Последний раз я видел Пенелопу два года назад. До того как встретиться, мы ничего не знали друг о друге. Справлялись у Катагири. Я уже работал в Токио и только ради встречи с Пенелопой специально приехал в Нью-Йорк. Она как раз рассталась с физиком из Пакистана и провела со мной целую неделю. Пенелопе было двадцать девять лет. Ее красота феи понемногу увядала, а яд колдуньи становился все сильнее. У нее уже была целая система кадров «Кружок Пенелопы». Я подшучивал над ней: «В XXI веке станешь первой леди», впрочем, она и сама могла бы стать президентом, чем черт ни шутит.
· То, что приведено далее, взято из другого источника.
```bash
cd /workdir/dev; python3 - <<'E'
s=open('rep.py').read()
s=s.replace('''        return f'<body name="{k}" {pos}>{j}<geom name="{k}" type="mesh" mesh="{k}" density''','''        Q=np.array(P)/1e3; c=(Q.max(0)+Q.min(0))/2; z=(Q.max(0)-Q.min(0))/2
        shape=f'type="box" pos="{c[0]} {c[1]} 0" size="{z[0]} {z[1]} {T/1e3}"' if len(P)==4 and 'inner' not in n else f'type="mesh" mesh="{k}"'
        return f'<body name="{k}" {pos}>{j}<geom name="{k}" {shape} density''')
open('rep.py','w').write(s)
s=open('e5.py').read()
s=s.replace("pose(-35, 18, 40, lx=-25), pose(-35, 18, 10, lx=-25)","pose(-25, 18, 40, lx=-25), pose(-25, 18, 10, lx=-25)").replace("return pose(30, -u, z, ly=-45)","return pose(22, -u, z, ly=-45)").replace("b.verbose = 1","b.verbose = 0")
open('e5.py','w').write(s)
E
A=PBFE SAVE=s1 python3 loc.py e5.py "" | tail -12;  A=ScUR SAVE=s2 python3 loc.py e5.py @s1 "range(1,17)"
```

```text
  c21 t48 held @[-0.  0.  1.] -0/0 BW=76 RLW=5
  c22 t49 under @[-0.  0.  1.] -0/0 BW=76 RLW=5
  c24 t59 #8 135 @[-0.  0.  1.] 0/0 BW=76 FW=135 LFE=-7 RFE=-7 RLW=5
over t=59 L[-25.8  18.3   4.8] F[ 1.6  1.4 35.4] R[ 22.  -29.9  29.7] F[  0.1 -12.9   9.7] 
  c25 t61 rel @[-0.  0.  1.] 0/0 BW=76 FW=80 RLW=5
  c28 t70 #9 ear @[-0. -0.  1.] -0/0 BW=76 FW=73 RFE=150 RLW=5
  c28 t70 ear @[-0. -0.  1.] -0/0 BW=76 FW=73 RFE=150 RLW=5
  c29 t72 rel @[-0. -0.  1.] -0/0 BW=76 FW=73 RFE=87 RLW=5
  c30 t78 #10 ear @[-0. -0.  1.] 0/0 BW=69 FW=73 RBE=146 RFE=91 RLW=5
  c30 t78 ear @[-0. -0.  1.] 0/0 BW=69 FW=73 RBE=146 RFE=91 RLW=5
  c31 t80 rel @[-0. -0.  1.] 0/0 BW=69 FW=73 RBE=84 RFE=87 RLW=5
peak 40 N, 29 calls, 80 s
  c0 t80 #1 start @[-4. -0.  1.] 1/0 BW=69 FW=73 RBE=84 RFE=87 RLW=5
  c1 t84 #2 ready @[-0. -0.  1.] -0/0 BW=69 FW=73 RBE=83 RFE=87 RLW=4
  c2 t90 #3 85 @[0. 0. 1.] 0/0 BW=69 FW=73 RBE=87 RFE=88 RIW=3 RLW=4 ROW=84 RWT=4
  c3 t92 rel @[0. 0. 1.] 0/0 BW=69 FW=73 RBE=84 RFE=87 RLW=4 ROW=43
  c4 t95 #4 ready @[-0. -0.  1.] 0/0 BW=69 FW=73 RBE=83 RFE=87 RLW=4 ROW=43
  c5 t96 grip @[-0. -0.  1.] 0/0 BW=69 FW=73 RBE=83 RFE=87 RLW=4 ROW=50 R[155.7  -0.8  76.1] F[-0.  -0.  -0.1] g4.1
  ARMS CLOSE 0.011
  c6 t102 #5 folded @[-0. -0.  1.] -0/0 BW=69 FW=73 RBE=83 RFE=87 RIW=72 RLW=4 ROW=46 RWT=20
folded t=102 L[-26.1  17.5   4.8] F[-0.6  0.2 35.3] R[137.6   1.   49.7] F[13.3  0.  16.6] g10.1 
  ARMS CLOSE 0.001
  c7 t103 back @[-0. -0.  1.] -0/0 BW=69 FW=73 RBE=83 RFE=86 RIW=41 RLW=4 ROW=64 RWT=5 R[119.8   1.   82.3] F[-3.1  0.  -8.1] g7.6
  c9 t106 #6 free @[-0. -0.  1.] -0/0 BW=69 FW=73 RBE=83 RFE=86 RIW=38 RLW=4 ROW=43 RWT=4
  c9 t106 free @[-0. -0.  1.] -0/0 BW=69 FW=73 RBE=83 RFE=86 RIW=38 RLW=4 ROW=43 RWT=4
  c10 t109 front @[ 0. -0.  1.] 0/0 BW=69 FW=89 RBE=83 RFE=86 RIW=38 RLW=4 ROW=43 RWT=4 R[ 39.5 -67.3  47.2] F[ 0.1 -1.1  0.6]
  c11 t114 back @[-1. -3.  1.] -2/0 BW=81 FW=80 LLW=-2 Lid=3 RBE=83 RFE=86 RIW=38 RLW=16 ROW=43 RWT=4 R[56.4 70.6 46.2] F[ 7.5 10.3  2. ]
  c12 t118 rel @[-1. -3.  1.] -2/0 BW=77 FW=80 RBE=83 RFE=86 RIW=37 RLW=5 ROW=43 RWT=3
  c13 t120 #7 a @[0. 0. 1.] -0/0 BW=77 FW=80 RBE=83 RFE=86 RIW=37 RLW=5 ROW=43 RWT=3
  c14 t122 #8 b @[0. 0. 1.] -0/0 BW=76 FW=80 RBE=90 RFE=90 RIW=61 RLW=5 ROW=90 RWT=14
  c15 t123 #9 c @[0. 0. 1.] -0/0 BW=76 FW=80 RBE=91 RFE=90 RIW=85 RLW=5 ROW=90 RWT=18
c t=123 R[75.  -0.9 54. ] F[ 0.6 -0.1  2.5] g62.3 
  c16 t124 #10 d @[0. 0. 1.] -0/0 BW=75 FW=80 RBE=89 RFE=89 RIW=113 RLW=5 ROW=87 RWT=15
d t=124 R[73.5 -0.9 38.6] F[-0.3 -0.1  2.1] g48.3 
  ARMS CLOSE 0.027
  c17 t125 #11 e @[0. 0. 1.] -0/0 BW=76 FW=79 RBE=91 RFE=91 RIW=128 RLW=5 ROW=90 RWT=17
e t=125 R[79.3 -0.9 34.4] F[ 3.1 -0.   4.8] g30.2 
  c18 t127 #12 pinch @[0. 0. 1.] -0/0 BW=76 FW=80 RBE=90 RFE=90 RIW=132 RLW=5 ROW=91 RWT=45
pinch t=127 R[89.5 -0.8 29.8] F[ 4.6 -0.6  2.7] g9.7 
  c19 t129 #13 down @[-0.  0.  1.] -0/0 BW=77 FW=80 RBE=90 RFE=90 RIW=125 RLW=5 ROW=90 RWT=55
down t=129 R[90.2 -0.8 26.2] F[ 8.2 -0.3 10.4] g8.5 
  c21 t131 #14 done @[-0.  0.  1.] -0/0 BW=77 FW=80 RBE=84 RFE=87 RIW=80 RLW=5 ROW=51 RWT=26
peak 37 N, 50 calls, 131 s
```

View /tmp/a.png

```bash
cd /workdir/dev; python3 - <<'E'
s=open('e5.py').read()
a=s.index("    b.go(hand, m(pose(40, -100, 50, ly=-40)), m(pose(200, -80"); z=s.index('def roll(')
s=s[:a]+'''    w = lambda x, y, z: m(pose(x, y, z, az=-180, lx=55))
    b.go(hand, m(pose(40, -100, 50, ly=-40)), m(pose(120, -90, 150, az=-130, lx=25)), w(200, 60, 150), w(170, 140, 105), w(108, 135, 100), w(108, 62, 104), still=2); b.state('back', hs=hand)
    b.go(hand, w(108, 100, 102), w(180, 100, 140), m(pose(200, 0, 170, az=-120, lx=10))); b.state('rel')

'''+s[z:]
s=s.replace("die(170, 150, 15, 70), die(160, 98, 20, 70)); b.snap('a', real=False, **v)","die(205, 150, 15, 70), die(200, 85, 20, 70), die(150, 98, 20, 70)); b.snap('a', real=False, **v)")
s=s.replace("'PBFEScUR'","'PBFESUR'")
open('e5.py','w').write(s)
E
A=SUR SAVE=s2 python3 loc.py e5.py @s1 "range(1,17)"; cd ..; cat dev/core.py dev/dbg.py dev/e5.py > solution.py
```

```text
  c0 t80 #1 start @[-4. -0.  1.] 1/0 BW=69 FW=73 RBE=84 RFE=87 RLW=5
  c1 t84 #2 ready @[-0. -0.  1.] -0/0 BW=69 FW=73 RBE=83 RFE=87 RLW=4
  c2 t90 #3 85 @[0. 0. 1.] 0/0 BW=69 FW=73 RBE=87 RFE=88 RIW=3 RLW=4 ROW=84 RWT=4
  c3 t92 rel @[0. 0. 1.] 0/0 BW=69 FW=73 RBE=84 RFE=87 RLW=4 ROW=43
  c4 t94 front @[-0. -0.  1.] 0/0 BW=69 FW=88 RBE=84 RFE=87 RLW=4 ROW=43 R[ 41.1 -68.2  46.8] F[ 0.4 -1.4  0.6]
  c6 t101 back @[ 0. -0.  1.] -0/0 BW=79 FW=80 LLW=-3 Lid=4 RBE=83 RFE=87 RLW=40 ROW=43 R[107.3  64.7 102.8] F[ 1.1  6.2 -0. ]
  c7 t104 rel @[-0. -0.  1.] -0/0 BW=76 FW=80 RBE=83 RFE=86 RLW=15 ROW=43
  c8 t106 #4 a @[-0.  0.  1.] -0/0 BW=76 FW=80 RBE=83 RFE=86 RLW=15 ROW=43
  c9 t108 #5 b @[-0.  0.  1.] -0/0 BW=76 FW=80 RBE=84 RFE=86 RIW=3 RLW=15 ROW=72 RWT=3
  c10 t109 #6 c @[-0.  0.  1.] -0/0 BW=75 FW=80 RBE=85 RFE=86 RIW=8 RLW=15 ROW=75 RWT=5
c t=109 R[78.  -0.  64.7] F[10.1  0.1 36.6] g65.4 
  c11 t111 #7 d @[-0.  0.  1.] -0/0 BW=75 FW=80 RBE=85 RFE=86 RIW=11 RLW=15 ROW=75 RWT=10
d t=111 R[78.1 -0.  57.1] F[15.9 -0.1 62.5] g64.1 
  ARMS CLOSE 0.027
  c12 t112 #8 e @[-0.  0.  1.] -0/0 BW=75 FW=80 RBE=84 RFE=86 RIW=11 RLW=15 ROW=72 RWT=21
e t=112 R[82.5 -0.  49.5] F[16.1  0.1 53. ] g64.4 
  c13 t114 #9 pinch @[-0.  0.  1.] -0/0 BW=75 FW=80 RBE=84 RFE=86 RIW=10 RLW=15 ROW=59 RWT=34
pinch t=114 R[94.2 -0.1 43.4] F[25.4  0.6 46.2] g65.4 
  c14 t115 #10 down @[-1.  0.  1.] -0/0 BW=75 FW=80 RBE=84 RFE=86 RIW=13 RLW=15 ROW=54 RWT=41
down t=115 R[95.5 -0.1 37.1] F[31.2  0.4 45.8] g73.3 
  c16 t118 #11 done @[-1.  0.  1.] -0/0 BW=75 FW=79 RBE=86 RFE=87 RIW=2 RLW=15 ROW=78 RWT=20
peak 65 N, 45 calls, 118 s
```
Теперь Пенелопа была не одна. Фея и колдунья, Венера и шлюха, старшая сестра и любовница, сирота и мать, Жанна д'Арк и Кармен. Они сосуществовали в Пенелопе в полном согласии. В ней сочеталось множество разных женщин. И не было в мире такого мужчины, который мог бы справиться со всеми. Я не мог разделить с Пенелопой ностальгию по тем временам, когда мы были детьми напрокат. Потому что теперь она превратилась в колдунью, играющую с миром, как ей заблагорассудится. Но все равно еще лет пятьдесят я, наверное, буду любить ее.